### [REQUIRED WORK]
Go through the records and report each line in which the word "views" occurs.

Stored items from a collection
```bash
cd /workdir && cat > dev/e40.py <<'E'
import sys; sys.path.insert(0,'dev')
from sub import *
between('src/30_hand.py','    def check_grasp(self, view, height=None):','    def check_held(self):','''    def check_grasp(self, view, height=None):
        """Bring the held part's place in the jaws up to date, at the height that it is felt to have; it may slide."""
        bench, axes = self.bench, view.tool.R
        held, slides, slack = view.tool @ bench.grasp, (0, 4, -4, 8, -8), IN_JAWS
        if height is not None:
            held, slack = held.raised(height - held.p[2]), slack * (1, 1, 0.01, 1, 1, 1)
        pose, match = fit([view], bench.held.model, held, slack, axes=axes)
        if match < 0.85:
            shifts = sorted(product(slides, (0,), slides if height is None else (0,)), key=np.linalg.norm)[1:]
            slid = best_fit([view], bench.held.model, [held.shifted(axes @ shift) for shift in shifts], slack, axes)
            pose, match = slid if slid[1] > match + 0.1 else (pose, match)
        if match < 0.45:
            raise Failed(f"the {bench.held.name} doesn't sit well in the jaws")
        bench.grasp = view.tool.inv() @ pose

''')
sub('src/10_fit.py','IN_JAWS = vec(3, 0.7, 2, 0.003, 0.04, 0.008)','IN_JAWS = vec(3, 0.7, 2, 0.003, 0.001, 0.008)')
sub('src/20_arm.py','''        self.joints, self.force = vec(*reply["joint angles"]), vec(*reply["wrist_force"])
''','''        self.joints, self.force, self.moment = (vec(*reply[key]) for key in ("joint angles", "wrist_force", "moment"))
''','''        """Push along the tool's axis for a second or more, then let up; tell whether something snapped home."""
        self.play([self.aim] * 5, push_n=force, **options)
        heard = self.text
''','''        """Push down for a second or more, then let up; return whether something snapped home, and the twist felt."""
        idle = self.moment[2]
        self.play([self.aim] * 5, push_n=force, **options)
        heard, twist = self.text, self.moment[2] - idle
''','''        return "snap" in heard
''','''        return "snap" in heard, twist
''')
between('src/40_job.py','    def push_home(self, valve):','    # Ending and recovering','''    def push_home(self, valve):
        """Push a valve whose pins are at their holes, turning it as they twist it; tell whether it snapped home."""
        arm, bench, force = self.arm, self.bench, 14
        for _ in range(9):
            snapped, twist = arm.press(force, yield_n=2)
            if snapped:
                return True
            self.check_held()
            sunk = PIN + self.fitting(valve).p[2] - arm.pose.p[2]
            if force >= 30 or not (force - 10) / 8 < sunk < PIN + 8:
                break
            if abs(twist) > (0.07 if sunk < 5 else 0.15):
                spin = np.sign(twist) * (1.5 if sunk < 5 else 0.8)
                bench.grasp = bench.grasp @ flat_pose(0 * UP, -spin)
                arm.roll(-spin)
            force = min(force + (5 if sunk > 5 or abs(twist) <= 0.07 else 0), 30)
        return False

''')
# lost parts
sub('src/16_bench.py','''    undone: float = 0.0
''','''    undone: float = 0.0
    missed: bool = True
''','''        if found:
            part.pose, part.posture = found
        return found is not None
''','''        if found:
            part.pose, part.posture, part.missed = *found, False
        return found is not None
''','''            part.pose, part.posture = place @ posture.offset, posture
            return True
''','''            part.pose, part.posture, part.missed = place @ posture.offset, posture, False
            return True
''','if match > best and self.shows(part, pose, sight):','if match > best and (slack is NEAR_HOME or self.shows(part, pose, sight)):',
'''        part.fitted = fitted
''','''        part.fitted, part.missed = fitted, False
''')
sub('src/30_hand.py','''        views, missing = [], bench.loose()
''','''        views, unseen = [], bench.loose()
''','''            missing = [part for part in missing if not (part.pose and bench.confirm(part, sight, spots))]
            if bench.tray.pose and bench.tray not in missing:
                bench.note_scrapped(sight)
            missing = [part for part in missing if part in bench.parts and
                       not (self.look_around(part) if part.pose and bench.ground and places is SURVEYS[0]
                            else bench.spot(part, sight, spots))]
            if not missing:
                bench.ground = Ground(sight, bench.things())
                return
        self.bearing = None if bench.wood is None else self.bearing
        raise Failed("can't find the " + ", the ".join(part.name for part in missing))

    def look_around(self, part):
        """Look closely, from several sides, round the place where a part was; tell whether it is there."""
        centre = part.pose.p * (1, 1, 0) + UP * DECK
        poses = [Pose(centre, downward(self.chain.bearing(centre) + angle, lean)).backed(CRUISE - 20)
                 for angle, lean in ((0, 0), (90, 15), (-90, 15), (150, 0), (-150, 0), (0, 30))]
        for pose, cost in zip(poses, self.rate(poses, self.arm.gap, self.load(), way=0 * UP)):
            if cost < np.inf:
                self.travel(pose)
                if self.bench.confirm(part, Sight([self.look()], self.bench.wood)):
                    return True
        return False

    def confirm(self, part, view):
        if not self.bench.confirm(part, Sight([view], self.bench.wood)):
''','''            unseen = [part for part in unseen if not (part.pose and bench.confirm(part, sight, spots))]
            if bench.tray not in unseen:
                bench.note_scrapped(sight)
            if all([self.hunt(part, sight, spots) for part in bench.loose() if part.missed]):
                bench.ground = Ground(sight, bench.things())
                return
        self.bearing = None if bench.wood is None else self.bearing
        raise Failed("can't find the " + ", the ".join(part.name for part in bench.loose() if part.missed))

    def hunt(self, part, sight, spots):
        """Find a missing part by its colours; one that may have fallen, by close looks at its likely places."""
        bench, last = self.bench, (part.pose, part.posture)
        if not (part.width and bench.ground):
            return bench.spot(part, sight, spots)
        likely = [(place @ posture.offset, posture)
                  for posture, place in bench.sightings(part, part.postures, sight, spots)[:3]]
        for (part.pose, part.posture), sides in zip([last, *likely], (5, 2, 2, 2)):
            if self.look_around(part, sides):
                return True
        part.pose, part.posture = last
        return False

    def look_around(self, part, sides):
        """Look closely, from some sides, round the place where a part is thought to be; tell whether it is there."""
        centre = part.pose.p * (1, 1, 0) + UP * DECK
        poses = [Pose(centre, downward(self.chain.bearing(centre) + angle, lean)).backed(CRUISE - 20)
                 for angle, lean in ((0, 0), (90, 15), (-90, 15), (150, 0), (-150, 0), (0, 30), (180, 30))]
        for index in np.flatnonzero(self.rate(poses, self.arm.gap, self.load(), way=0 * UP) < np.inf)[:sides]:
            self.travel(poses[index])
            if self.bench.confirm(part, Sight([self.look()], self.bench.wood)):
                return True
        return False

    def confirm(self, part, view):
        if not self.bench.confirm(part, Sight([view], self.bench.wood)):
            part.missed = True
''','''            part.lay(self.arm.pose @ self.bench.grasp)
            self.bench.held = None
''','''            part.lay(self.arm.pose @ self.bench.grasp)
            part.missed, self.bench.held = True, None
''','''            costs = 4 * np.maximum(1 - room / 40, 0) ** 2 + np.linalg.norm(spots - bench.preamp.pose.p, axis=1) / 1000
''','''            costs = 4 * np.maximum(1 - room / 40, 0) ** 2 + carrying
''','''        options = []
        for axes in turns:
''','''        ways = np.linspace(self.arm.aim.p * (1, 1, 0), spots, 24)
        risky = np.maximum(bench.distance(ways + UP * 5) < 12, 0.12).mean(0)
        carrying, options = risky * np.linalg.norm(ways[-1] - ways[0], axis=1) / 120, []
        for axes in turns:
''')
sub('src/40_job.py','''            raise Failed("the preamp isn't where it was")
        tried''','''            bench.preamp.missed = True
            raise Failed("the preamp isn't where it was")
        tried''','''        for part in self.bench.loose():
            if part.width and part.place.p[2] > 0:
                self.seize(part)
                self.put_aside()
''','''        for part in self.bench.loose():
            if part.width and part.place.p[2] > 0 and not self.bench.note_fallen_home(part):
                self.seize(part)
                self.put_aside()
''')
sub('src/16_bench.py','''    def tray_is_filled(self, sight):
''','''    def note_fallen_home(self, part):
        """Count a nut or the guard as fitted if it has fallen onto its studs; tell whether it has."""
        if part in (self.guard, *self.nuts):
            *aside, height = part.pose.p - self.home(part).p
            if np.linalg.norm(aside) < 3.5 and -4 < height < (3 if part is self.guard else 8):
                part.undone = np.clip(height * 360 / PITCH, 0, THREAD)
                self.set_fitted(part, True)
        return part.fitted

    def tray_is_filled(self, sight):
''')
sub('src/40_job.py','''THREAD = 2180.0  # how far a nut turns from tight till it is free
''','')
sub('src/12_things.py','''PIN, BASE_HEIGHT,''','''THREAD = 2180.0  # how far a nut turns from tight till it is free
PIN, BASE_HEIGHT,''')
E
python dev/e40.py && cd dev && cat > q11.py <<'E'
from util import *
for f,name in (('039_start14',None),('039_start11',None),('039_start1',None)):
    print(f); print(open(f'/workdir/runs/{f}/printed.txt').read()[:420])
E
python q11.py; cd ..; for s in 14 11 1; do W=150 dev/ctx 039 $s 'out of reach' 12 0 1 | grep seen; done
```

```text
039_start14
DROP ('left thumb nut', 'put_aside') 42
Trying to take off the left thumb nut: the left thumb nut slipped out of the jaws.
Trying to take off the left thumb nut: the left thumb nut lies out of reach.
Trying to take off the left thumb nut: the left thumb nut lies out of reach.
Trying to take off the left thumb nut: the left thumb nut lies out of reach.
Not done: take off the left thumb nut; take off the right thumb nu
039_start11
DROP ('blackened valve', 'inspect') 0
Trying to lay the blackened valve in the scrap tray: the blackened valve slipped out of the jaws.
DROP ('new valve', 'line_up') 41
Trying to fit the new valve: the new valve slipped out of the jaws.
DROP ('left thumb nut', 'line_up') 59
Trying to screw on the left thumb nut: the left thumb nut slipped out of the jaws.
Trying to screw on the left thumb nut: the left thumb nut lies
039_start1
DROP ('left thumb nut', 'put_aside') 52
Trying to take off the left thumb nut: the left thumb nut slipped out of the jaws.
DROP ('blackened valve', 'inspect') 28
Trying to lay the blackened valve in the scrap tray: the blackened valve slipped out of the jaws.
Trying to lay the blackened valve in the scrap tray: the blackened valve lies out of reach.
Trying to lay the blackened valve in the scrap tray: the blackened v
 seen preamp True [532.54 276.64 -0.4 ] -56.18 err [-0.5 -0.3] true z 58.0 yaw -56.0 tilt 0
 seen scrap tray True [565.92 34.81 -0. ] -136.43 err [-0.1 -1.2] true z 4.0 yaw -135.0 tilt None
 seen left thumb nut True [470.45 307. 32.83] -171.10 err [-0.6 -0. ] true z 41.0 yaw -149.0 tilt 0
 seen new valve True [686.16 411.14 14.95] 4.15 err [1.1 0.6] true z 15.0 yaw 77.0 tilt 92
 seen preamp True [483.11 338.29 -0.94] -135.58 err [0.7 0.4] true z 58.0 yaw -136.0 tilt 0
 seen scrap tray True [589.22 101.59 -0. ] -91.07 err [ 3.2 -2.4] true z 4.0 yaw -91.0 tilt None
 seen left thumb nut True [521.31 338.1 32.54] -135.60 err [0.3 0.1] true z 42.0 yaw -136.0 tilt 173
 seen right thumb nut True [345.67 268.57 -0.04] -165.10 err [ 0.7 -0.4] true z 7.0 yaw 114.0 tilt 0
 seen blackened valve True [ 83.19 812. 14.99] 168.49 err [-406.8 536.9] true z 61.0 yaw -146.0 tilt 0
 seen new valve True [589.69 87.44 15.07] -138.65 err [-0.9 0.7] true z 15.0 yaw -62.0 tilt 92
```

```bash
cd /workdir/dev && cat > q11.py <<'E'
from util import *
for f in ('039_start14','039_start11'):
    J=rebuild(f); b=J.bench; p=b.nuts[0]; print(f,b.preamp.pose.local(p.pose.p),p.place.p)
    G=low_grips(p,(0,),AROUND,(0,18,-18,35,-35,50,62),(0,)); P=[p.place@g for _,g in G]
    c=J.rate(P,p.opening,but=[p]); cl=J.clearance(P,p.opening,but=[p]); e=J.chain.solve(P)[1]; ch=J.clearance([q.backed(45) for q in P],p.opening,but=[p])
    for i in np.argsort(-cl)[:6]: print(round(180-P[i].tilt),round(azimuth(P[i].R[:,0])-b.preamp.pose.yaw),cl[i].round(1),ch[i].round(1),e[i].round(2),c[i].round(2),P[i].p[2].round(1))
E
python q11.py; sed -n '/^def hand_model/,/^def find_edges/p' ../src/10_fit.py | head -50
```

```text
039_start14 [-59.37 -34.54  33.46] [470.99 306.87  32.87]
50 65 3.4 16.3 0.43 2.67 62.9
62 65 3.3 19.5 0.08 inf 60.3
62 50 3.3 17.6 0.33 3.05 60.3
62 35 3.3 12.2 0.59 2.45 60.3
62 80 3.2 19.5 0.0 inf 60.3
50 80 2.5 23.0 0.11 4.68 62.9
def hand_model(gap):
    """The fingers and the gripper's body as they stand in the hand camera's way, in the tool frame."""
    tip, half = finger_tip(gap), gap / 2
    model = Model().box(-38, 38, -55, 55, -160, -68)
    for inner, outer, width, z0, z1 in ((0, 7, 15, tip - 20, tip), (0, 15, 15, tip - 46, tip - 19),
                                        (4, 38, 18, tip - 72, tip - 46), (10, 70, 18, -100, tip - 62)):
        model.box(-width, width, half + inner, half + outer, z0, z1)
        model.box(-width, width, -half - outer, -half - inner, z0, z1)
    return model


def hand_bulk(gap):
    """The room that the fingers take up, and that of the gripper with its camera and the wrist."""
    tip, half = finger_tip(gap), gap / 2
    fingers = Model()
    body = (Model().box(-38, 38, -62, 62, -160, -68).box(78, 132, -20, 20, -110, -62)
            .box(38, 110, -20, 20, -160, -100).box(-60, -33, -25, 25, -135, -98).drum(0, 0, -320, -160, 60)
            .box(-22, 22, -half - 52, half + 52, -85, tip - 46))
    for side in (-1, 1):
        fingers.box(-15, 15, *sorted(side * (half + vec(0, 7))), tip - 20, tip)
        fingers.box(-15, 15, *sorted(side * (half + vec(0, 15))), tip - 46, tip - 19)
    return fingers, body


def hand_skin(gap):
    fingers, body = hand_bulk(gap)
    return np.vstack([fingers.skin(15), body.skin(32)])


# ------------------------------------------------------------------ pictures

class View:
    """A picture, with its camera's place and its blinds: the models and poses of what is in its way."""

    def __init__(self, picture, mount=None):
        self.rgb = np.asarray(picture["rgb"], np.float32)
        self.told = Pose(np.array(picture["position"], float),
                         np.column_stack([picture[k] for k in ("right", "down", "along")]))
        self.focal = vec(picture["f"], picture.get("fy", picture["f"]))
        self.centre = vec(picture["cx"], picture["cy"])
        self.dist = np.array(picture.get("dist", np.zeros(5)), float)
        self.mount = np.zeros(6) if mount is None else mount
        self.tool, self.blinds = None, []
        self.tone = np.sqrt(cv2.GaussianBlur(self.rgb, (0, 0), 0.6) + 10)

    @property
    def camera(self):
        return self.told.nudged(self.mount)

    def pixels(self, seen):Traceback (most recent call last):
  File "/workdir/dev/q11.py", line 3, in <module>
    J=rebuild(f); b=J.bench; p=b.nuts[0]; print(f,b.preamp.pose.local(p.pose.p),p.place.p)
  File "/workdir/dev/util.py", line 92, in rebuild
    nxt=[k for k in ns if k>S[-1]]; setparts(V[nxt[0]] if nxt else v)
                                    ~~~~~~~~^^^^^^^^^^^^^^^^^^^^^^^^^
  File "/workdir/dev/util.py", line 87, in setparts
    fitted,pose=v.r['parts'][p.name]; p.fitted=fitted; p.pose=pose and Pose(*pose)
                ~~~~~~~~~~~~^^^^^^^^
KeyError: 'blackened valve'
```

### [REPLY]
sub('src/30_hand.py','''        views, missing = [], bench.loose()
''','''        views, unseen = [], bench.loose()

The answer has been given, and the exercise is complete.